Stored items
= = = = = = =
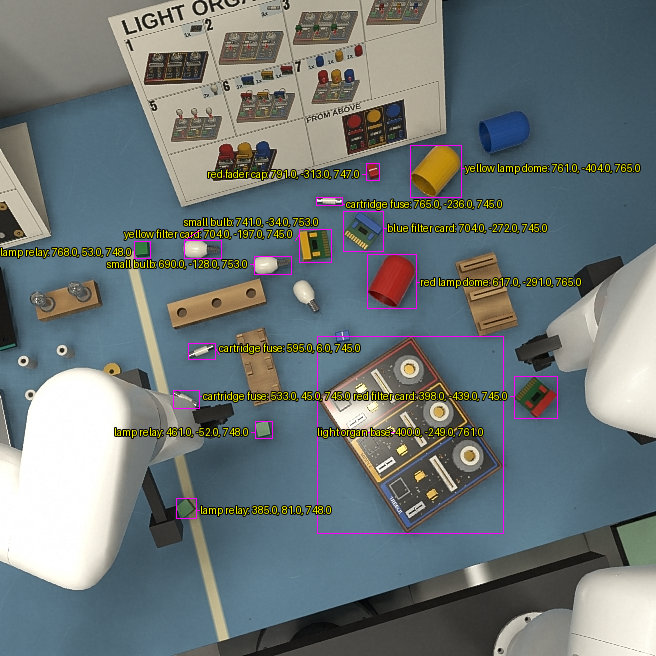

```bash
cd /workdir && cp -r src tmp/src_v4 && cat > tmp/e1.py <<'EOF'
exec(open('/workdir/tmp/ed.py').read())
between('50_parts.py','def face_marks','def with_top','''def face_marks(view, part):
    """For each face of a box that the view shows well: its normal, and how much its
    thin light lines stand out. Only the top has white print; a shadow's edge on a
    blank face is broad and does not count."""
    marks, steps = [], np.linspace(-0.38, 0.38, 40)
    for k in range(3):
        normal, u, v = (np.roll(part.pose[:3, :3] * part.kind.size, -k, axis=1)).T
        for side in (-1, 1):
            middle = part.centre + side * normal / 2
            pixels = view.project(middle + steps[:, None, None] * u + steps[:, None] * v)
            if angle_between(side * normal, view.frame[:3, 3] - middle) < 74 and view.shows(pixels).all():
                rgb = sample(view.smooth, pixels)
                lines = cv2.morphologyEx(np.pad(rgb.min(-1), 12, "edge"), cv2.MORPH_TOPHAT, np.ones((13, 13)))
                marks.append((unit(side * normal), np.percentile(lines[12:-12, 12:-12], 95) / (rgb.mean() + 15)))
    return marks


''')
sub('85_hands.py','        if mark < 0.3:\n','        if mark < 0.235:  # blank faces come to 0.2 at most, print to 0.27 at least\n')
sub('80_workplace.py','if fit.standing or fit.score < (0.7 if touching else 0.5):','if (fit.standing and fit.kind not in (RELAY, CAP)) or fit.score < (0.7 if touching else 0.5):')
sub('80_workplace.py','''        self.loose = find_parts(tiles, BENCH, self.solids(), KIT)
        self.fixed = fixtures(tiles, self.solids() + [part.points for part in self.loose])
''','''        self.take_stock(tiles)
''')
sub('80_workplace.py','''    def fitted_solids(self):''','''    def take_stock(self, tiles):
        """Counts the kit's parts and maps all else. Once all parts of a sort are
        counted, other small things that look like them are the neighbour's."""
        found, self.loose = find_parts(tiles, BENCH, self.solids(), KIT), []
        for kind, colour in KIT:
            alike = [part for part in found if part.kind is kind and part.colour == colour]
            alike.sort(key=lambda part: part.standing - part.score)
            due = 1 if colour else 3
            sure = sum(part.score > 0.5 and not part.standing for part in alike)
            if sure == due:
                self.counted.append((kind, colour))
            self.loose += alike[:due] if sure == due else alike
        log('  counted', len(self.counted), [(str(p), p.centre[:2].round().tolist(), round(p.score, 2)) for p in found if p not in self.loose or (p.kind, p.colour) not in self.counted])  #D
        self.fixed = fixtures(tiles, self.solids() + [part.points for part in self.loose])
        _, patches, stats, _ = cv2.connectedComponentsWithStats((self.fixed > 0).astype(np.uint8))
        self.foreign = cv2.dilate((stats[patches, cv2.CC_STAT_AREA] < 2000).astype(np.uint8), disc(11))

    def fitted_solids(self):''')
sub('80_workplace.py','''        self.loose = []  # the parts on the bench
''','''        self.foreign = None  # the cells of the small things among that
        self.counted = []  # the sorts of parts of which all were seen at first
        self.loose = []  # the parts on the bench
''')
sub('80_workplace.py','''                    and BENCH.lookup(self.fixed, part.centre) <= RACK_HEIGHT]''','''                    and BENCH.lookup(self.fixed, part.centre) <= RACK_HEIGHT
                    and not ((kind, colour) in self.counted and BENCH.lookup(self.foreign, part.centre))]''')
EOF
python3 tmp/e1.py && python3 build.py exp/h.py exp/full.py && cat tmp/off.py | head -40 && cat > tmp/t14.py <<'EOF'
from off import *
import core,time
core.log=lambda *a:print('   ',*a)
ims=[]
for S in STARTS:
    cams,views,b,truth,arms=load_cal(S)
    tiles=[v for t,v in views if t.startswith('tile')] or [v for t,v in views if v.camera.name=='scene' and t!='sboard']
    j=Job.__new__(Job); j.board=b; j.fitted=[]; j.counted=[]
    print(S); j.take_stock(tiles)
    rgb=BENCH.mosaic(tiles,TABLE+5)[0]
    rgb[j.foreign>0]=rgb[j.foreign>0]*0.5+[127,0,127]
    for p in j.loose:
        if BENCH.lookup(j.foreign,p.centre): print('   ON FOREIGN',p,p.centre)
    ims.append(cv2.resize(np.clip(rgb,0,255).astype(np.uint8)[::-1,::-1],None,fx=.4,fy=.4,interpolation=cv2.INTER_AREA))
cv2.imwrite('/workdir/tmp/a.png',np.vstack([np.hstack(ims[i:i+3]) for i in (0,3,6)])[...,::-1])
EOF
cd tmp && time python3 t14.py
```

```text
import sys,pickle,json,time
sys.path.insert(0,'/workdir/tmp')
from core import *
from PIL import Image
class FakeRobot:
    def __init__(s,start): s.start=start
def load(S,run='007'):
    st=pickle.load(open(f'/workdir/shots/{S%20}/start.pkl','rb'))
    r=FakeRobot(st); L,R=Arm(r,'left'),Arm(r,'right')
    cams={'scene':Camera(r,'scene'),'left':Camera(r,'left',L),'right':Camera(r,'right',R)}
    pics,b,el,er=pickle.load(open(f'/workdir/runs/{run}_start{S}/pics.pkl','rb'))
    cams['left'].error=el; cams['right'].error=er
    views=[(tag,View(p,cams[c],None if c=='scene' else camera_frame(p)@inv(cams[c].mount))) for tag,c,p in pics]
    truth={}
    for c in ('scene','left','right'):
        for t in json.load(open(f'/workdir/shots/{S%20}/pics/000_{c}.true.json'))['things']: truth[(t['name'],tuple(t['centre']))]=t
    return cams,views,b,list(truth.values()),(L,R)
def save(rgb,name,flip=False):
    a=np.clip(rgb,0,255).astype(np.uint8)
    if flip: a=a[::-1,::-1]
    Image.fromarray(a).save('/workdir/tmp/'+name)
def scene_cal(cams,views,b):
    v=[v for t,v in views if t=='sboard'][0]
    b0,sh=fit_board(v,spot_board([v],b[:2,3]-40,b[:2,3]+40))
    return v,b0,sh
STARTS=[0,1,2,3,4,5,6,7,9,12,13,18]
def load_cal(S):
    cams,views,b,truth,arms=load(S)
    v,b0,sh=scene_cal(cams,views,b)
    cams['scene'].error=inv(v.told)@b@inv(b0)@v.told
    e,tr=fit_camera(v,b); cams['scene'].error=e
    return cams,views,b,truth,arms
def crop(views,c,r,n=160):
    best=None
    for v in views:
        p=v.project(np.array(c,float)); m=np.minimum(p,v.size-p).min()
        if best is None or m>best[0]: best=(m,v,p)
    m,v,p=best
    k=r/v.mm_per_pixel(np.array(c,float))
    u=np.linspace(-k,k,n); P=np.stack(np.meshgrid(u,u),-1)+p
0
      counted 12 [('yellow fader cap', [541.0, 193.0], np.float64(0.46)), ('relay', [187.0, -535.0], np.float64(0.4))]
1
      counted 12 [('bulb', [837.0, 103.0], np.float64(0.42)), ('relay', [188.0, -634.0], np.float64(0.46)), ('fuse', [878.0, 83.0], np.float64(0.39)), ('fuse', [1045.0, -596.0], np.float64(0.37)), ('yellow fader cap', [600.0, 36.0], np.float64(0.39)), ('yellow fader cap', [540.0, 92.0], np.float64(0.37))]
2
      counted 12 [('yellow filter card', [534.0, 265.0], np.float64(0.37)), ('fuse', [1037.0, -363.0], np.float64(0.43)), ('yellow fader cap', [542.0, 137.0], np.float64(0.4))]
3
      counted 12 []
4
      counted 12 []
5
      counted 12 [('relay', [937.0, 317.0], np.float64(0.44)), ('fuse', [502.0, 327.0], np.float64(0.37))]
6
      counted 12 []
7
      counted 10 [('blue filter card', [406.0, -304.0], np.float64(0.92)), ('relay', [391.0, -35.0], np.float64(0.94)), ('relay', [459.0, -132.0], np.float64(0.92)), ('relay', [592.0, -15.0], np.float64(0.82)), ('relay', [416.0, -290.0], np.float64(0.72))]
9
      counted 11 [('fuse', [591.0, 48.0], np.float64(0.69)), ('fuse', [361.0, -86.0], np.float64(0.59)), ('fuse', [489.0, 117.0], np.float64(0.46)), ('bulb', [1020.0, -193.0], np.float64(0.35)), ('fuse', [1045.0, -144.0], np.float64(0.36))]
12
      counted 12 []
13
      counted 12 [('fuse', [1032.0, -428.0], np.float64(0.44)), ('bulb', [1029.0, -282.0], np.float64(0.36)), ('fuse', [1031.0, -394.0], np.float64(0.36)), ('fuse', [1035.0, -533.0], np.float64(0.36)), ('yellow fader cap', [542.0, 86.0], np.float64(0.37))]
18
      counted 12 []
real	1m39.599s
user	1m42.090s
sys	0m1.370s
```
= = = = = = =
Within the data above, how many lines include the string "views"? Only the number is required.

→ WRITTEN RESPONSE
11